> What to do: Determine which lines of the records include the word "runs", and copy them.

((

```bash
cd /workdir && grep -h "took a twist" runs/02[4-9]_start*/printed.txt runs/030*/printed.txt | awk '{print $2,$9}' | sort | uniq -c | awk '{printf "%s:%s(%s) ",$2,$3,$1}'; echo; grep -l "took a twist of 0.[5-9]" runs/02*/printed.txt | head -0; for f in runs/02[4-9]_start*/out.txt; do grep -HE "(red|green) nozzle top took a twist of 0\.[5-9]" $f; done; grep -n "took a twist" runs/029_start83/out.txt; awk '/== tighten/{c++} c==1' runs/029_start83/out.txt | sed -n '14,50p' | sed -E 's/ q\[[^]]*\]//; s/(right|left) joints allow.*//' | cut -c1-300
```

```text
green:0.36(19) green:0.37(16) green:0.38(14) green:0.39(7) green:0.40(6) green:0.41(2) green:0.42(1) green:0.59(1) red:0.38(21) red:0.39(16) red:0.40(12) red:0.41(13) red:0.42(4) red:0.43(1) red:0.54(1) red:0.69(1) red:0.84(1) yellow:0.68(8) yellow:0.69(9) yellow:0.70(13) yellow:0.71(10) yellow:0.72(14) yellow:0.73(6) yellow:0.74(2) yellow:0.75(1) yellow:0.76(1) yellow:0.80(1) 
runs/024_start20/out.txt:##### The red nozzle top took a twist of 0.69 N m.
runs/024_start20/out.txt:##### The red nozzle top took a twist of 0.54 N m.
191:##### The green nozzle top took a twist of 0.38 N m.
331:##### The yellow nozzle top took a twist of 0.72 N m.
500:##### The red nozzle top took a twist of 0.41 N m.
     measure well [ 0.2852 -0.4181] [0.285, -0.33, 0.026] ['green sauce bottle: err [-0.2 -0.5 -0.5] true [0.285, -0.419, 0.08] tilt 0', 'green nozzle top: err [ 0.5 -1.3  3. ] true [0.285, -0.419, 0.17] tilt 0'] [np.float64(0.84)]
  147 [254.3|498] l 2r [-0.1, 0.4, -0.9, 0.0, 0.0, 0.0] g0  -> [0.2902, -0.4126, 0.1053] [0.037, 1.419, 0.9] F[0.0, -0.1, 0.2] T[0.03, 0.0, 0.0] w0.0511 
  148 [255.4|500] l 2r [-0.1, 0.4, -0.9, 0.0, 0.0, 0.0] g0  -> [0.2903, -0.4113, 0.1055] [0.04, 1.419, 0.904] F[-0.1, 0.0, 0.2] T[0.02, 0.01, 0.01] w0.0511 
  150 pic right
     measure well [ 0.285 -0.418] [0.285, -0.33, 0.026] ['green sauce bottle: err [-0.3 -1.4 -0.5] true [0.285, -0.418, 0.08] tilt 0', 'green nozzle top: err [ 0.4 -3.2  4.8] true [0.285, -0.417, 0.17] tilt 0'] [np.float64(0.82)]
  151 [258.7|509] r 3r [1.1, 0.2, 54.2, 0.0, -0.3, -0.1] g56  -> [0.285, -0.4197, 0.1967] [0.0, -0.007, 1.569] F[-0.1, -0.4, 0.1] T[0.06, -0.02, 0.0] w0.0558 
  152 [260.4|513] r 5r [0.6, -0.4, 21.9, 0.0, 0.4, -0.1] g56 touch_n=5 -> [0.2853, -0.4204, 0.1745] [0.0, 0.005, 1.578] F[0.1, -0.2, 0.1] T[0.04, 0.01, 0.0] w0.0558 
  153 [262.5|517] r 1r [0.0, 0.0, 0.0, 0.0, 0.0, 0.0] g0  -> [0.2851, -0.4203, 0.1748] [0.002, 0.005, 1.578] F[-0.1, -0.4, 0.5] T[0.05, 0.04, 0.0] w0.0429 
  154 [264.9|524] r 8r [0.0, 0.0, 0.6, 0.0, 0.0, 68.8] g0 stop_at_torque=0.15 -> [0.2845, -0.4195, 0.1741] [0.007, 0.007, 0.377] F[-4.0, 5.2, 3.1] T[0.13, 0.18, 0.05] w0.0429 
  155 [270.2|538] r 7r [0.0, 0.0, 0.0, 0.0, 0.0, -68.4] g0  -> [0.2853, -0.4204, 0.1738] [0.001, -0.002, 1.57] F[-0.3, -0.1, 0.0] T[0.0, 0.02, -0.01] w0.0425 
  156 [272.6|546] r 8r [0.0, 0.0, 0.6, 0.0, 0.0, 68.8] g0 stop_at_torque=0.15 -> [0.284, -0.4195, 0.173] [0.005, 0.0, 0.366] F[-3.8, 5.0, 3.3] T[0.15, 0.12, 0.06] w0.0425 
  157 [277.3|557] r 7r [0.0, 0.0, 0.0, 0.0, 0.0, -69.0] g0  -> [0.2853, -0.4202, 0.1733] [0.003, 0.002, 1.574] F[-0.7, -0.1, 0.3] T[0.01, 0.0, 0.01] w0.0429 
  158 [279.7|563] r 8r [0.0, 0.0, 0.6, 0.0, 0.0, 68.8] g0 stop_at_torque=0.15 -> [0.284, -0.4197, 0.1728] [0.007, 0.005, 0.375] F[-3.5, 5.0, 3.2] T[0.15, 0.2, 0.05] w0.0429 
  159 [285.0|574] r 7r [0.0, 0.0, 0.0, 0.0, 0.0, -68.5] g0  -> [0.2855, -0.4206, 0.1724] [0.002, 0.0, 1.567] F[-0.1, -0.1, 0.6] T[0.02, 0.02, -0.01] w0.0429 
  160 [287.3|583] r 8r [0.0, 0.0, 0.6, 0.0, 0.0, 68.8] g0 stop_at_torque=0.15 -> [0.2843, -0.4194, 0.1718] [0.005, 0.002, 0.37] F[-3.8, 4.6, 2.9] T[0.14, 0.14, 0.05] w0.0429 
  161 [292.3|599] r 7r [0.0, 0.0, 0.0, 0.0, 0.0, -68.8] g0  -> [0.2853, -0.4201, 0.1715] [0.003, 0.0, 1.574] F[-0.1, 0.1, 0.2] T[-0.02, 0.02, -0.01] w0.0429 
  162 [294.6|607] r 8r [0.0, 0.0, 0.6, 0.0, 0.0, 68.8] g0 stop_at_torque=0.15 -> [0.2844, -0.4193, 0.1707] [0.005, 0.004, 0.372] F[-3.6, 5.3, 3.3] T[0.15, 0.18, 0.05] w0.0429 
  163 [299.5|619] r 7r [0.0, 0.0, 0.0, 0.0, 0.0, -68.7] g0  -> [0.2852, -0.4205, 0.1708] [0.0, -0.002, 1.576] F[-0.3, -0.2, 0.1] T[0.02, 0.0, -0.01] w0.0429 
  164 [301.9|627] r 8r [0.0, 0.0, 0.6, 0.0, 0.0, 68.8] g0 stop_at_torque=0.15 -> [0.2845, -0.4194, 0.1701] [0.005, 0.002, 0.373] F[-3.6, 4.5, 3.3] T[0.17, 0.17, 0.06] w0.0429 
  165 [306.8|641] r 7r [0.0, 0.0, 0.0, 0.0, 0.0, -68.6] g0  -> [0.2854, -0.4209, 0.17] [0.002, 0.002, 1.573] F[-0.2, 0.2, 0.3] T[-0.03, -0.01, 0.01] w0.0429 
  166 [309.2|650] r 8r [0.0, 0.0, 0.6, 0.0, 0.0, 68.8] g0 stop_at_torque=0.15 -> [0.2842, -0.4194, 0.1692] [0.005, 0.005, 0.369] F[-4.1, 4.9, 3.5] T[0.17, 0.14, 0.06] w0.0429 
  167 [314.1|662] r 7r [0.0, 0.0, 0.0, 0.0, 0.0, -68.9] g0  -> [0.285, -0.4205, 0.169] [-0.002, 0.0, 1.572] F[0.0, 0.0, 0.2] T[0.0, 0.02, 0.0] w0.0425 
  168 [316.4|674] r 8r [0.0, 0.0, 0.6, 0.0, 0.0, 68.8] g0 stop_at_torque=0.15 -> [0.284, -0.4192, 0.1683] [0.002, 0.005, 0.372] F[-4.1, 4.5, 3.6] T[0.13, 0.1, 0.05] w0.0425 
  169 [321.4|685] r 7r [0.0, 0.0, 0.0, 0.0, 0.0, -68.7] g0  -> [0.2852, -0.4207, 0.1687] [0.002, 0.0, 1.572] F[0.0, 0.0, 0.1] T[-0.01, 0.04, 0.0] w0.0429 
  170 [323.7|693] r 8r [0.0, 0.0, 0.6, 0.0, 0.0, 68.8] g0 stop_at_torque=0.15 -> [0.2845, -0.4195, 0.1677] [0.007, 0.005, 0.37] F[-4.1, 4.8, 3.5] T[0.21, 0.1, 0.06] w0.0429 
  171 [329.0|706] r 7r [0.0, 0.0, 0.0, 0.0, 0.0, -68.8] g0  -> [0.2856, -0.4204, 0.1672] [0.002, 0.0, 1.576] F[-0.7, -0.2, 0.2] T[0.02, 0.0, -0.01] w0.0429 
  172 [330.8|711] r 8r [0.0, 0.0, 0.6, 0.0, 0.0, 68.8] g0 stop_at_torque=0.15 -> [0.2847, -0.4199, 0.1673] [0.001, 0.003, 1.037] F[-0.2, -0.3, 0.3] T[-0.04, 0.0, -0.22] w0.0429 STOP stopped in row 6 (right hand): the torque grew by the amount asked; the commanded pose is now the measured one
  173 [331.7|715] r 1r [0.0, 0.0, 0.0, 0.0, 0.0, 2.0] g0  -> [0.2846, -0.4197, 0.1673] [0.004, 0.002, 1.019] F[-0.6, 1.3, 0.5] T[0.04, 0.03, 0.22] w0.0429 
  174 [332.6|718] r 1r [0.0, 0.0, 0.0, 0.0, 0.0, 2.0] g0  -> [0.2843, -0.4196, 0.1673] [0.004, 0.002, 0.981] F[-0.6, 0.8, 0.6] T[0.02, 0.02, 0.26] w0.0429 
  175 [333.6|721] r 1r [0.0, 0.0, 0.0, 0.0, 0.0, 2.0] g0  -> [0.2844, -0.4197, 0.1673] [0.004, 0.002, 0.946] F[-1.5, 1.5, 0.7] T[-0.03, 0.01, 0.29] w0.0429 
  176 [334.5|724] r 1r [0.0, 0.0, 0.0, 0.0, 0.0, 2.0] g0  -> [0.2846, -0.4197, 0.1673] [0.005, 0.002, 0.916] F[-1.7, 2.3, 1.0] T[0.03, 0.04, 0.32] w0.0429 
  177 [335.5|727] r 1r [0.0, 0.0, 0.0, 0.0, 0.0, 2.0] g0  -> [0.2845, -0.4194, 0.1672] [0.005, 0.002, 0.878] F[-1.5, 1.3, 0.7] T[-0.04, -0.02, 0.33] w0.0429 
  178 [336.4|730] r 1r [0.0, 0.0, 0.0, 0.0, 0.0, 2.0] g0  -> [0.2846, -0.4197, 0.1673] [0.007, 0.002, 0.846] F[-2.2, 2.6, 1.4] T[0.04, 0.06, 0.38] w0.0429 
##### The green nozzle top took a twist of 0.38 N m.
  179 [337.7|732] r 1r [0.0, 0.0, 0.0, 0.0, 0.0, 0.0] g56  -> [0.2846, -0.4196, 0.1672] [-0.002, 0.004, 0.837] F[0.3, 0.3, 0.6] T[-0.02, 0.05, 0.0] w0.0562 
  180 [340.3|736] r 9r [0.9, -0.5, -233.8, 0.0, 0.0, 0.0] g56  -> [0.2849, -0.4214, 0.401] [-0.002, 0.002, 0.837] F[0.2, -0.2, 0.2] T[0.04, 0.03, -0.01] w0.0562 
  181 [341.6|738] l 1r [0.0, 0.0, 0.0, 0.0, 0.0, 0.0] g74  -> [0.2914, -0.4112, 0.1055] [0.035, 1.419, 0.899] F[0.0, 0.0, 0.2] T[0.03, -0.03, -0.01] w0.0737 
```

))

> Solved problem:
cd /workdir && grep -h "took a twist" runs/02[4-9]_start*/printed.txt runs/030*/printed.txt | awk '{print $2,$9}' | sort | uniq -c | awk '{printf "%s:%s(%s) ",$2,$3,$1}'; echo; grep -l "took a twist of 0.[5-9]" runs/02*/printed.txt | head -0; for f in runs/02[4-9]_start*/out.txt; do grep -HE "(red|green) nozzle top took a twist of 0\.[5-9]" $f; done; grep -n "took a twist" runs/029_start83/out.txt; awk '/== tighten/{c++} c==1' runs/029_start83/out.txt | sed -n '14,50p' | sed -E 's/ q\[[^]]*\]//; s/(right|left) joints allow.*//' | cut -c1-300
runs/024_start20/out.txt:##### The red nozzle top took a twist of 0.69 N m.
runs/024_start20/out.txt:##### The red nozzle top took a twist of 0.54 N m.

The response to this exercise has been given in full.